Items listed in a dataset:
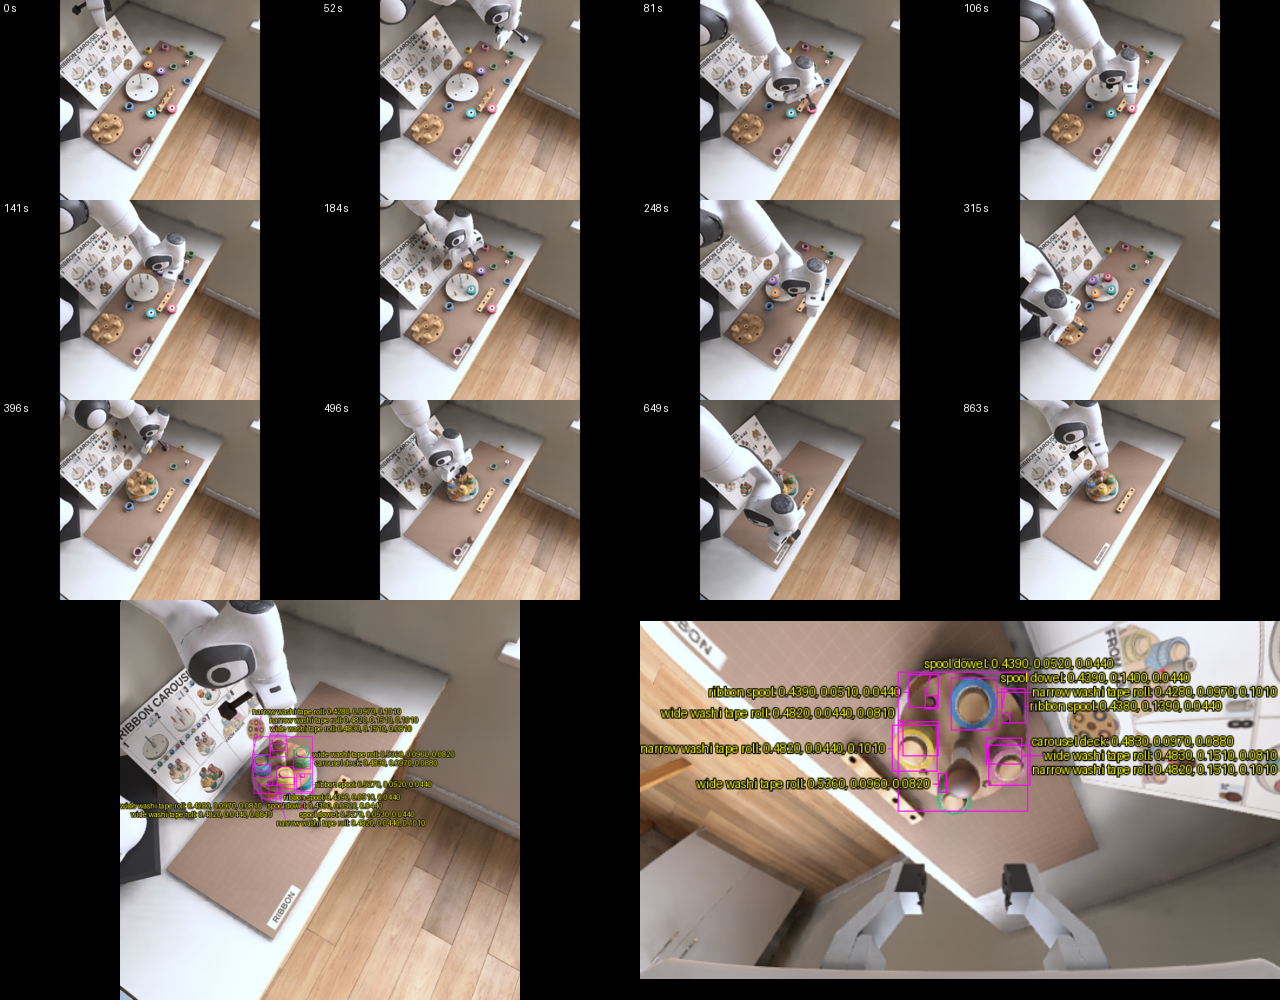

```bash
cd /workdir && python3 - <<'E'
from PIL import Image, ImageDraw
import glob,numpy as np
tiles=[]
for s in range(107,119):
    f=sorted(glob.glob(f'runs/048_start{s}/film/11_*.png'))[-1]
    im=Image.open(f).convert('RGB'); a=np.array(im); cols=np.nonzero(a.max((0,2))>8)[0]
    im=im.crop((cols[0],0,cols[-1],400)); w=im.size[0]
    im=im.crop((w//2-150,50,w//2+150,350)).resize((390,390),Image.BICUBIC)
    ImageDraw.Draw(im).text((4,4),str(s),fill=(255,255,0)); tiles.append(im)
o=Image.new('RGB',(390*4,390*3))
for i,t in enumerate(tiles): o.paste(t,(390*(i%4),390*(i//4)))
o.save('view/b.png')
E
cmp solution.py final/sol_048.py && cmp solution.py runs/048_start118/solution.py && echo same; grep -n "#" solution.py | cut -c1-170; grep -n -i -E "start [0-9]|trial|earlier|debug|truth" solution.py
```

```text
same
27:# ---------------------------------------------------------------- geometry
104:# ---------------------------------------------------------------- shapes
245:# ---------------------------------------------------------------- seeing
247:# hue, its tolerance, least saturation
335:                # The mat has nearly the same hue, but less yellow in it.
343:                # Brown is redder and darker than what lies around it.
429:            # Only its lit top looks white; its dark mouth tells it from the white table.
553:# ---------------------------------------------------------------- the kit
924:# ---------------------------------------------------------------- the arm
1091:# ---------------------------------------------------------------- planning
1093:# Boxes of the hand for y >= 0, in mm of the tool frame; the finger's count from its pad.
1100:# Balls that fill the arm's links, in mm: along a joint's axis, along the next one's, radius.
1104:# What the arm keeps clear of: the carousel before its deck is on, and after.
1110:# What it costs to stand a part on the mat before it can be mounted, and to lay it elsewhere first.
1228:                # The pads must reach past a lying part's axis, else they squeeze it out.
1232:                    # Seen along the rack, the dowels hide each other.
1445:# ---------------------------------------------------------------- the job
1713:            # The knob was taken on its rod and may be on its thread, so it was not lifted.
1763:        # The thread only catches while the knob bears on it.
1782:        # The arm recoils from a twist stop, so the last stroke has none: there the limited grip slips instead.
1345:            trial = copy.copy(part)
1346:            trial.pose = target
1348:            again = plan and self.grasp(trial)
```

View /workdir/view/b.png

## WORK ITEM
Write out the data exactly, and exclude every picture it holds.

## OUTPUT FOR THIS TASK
```bash
cd /workdir && python3 - <<'E'
from PIL import Image, ImageDraw
import glob,numpy as np
tiles=[]
for s in range(107,119):
    f=sorted(glob.glob(f'runs/048_start{s}/film/11_*.png'))[-1]
    im=Image.open(f).convert('RGB'); a=np.array(im); cols=np.nonzero(a.max((0,2))>8)[0]
    im=im.crop((cols[0],0,cols[-1],400)); w=im.size[0]
    im=im.crop((w//2-150,50,w//2+150,350)).resize((390,390),Image.BICUBIC)
    ImageDraw.Draw(im).text((4,4),str(s),fill=(255,255,0)); tiles.append(im)
o=Image.new('RGB',(390*4,390*3))
for i,t in enumerate(tiles): o.paste(t,(390*(i%4),390*(i//4)))
o.save('view/b.png')
E
cmp solution.py final/sol_048.py && cmp solution.py runs/048_start118/solution.py && echo same; grep -n "#" solution.py | cut -c1-170; grep -n -i -E "start [0-9]|trial|earlier|debug|truth" solution.py
```

```text
same
27:# ---------------------------------------------------------------- geometry
104:# ---------------------------------------------------------------- shapes
245:# ---------------------------------------------------------------- seeing
247:# hue, its tolerance, least saturation
335:                # The mat has nearly the same hue, but less yellow in it.
343:                # Brown is redder and darker than what lies around it.
429:            # Only its lit top looks white; its dark mouth tells it from the white table.
553:# ---------------------------------------------------------------- the kit
924:# ---------------------------------------------------------------- the arm
1091:# ---------------------------------------------------------------- planning
1093:# Boxes of the hand for y >= 0, in mm of the tool frame; the finger's count from its pad.
1100:# Balls that fill the arm's links, in mm: along a joint's axis, along the next one's, radius.
1104:# What the arm keeps clear of: the carousel before its deck is on, and after.
1110:# What it costs to stand a part on the mat before it can be mounted, and to lay it elsewhere first.
1228:                # The pads must reach past a lying part's axis, else they squeeze it out.
1232:                    # Seen along the rack, the dowels hide each other.
1445:# ---------------------------------------------------------------- the job
1713:            # The knob was taken on its rod and may be on its thread, so it was not lifted.
1763:        # The thread only catches while the knob bears on it.
1782:        # The arm recoils from a twist stop, so the last stroke has none: there the limited grip slips instead.
1345:            trial = copy.copy(part)
1346:            trial.pose = target
1348:            again = plan and self.grasp(trial)
```

View /workdir/view/b.png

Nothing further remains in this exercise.